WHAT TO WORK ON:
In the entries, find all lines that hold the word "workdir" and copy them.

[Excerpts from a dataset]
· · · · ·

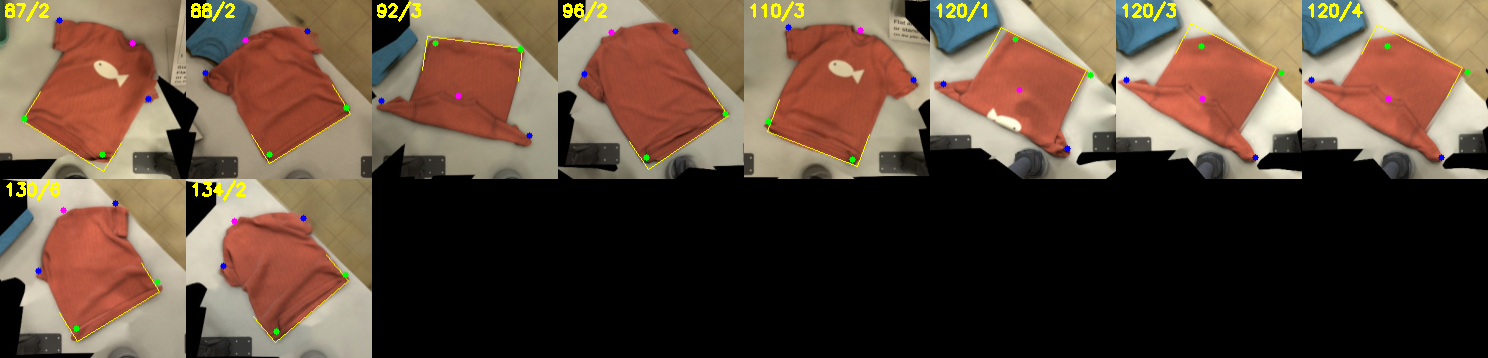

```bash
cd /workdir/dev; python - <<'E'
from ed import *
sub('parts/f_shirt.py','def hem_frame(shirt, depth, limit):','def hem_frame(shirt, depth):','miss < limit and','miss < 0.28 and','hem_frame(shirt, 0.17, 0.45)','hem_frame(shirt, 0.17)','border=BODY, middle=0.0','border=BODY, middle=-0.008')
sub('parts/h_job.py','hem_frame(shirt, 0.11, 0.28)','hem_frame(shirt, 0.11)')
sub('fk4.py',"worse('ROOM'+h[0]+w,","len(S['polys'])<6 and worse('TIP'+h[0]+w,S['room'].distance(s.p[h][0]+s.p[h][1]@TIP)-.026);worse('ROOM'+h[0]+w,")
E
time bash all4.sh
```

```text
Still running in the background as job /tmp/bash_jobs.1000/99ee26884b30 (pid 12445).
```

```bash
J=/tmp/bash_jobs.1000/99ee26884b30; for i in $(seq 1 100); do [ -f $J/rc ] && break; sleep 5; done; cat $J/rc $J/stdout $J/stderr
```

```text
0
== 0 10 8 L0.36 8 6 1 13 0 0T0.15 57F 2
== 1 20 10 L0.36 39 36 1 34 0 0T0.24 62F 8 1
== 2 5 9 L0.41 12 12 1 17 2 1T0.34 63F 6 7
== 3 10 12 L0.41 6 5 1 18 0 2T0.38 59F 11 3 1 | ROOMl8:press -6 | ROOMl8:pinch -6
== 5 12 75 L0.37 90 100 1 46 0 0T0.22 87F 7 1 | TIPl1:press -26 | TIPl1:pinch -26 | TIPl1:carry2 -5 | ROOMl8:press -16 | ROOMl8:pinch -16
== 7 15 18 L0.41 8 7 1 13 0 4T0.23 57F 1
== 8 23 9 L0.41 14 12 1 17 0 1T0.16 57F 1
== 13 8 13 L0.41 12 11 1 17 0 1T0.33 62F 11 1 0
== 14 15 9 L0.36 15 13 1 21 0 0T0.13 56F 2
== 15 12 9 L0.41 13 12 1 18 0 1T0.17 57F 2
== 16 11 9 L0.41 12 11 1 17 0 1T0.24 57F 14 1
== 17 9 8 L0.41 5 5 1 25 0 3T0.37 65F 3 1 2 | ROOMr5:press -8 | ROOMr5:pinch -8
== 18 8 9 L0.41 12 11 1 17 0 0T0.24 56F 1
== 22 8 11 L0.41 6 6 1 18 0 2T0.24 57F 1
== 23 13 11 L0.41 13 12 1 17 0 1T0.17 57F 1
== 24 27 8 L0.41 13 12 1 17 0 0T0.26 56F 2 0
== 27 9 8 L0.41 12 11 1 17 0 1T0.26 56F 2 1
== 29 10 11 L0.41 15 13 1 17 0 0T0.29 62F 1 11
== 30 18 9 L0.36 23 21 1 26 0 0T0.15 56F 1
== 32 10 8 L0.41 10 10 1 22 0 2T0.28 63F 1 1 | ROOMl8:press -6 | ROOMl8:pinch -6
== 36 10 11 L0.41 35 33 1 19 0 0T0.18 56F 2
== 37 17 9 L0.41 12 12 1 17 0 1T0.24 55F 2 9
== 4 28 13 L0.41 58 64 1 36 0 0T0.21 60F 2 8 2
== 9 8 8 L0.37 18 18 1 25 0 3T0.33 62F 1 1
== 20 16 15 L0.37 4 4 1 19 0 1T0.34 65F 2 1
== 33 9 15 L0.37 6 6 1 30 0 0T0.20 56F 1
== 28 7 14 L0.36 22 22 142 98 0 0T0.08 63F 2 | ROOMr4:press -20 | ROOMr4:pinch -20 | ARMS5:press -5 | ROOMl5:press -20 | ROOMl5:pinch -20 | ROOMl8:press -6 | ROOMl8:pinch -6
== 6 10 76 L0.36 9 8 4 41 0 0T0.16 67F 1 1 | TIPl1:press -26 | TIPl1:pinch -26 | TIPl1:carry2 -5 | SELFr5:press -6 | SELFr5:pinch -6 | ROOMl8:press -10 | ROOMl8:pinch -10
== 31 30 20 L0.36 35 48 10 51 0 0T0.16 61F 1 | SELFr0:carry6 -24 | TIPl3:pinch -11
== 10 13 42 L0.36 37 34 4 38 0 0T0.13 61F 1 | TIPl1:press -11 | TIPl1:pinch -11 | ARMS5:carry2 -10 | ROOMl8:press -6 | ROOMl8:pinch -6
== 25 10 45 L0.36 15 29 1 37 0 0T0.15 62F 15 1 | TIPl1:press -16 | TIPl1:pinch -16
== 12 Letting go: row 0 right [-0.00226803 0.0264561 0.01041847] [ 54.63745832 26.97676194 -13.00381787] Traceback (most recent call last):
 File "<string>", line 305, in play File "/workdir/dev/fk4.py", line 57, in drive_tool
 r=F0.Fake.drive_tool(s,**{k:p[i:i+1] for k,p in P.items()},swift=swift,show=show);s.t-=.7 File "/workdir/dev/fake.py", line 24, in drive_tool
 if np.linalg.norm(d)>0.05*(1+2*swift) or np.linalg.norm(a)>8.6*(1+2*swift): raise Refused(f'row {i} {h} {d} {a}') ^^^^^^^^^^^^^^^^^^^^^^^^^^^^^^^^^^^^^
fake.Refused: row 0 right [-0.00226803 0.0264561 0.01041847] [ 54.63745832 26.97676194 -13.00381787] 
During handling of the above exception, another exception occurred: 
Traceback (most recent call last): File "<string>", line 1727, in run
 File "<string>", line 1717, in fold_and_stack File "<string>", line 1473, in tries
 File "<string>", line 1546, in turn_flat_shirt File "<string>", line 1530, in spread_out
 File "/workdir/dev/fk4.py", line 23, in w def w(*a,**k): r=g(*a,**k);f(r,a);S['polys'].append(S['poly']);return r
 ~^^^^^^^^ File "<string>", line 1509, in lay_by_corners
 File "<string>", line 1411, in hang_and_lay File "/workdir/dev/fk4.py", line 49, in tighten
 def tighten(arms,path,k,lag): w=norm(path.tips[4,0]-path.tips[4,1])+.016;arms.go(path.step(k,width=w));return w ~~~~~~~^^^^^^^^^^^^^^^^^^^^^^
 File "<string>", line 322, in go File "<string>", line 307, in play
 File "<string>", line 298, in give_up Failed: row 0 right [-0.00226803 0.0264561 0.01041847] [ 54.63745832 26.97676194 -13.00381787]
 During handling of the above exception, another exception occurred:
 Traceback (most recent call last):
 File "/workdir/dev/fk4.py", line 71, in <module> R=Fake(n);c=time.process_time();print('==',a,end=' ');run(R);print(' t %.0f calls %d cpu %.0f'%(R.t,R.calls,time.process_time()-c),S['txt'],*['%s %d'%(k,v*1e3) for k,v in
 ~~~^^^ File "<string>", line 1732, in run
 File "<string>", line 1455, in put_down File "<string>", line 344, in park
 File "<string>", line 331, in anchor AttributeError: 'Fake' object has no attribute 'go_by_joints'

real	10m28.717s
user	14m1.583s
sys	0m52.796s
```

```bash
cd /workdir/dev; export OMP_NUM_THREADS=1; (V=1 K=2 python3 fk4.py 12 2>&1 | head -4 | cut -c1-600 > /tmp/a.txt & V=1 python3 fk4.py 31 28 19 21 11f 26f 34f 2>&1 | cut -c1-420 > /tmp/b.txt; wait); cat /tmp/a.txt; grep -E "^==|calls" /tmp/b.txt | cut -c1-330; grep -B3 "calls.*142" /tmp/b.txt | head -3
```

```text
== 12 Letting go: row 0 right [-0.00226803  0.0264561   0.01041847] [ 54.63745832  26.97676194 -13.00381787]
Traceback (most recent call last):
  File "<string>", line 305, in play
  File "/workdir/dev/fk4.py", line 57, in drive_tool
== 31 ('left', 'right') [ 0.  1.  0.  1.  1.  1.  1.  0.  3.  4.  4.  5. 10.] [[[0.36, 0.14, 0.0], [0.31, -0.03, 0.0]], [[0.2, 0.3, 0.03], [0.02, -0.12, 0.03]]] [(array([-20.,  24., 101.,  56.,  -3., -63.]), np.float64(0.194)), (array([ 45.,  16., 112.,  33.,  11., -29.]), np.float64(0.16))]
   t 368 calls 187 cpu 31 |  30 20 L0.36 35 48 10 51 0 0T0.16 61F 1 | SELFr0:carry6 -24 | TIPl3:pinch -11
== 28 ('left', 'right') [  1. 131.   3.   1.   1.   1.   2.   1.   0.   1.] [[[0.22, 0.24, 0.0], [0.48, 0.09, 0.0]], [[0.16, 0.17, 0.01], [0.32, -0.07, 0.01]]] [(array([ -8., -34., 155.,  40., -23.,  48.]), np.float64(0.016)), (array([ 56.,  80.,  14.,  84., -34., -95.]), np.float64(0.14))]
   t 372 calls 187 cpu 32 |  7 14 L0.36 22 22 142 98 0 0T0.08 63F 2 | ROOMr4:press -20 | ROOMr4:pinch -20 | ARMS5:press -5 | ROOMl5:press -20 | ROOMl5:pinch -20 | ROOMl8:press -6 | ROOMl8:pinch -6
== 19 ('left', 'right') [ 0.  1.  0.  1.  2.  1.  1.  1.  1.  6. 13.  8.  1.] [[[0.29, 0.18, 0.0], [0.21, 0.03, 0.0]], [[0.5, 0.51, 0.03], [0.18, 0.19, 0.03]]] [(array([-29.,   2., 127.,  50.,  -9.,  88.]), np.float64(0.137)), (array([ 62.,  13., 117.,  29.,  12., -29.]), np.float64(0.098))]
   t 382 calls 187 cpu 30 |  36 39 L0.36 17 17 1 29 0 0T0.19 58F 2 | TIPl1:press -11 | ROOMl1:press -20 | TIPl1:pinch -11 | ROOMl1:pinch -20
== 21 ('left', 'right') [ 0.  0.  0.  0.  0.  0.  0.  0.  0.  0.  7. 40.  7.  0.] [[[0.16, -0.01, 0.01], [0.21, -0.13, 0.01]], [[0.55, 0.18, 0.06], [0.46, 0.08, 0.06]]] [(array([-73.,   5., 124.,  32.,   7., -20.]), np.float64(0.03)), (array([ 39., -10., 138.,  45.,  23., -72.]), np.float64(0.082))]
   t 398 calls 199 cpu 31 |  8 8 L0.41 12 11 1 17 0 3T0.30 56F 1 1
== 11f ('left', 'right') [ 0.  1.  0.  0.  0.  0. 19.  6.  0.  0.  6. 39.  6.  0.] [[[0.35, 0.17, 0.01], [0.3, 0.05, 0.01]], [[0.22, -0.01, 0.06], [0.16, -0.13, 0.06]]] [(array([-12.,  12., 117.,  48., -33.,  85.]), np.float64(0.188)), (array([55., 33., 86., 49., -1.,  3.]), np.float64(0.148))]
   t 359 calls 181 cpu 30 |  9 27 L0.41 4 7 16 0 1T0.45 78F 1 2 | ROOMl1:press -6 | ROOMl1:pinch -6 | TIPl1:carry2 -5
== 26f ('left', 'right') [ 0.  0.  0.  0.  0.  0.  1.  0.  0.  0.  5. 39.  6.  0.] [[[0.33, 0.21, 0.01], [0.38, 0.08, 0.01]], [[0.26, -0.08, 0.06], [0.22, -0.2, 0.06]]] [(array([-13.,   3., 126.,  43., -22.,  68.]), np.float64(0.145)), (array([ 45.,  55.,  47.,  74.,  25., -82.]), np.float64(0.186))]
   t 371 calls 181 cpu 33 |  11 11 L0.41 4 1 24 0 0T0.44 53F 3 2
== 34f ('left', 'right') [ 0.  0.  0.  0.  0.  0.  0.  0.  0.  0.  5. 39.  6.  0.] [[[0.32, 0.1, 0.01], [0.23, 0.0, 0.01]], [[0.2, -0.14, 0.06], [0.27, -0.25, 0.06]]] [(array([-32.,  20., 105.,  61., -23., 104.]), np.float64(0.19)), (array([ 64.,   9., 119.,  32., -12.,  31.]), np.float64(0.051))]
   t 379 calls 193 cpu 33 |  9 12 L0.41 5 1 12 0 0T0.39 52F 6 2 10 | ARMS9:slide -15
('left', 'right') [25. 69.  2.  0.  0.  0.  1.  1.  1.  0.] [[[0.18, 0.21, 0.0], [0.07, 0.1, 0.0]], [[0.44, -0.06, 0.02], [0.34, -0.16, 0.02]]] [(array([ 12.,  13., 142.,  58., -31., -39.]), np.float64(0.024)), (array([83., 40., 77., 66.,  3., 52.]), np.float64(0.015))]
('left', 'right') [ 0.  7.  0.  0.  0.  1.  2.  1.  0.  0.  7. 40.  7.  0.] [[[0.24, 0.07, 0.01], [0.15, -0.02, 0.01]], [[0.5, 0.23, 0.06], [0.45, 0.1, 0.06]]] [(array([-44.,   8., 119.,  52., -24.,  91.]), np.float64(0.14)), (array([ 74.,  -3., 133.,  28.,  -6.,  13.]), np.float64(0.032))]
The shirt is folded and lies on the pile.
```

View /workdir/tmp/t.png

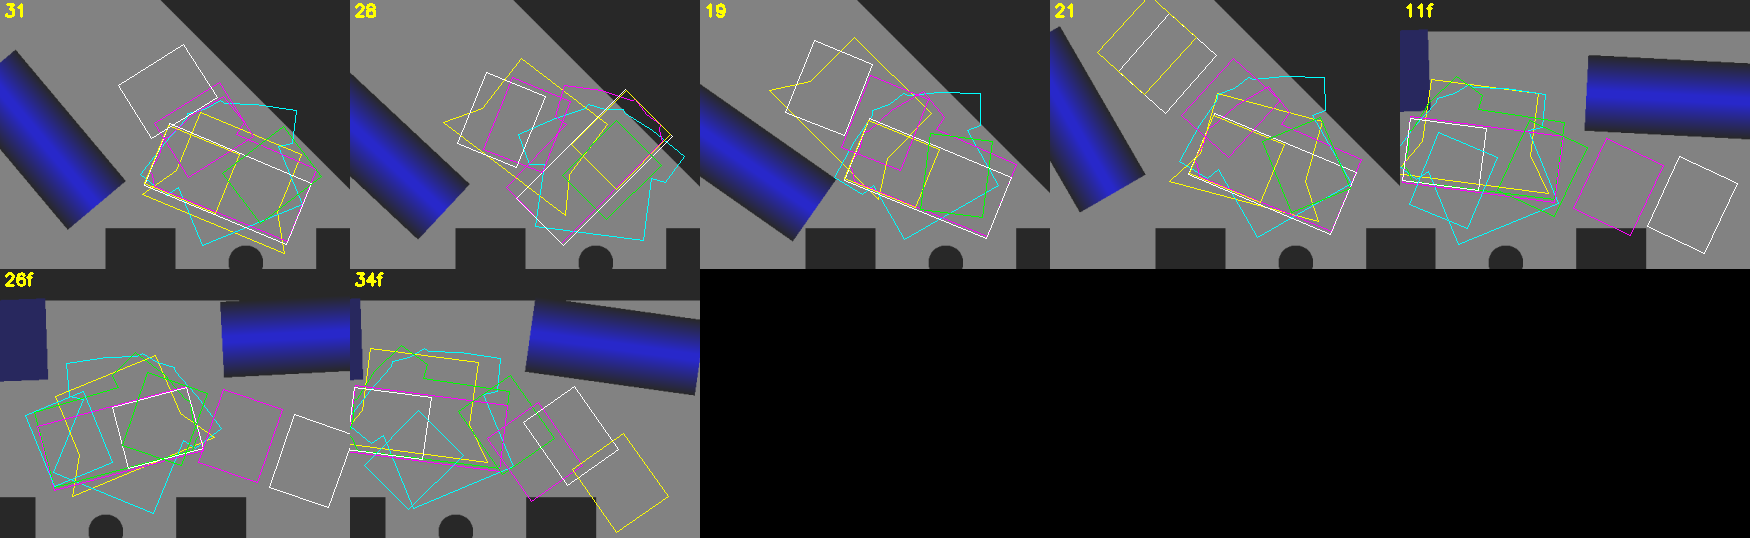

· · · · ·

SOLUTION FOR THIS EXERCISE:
cd /workdir/dev; python - <<'E'
 File "<string>", line 305, in play File "/workdir/dev/fk4.py", line 57, in drive_tool
 r=F0.Fake.drive_tool(s,**{k:p[i:i+1] for k,p in P.items()},swift=swift,show=show);s.t-=.7 File "/workdir/dev/fake.py", line 24, in drive_tool
 File "/workdir/dev/fk4.py", line 23, in w def w(*a,**k): r=g(*a,**k);f(r,a);S['polys'].append(S['poly']);return r
 File "<string>", line 1411, in hang_and_lay File "/workdir/dev/fk4.py", line 49, in tighten
 File "/workdir/dev/fk4.py", line 71, in <module> R=Fake(n);c=time.process_time();print('==',a,end=' ');run(R);print(' t %.0f calls %d cpu %.0f'%(R.t,R.calls,time.process_time()-c),S['txt'],*['%s %d'%(k,v*1e3) for k,v in
cd /workdir/dev; export OMP_NUM_THREADS=1; (V=1 K=2 python3 fk4.py 12 2>&1 | head -4 | cut -c1-600 > /tmp/a.txt & V=1 python3 fk4.py 31 28 19 21 11f 26f 34f 2>&1 | cut -c1-420 > /tmp/b.txt; wait); cat /tmp/a.txt; grep -E "^==|calls" /tmp/b.txt | cut -c1-330; grep -B3 "calls.*142" /tmp/b.txt | head -3
  File "/workdir/dev/fk4.py", line 57, in drive_tool
View /workdir/tmp/t.png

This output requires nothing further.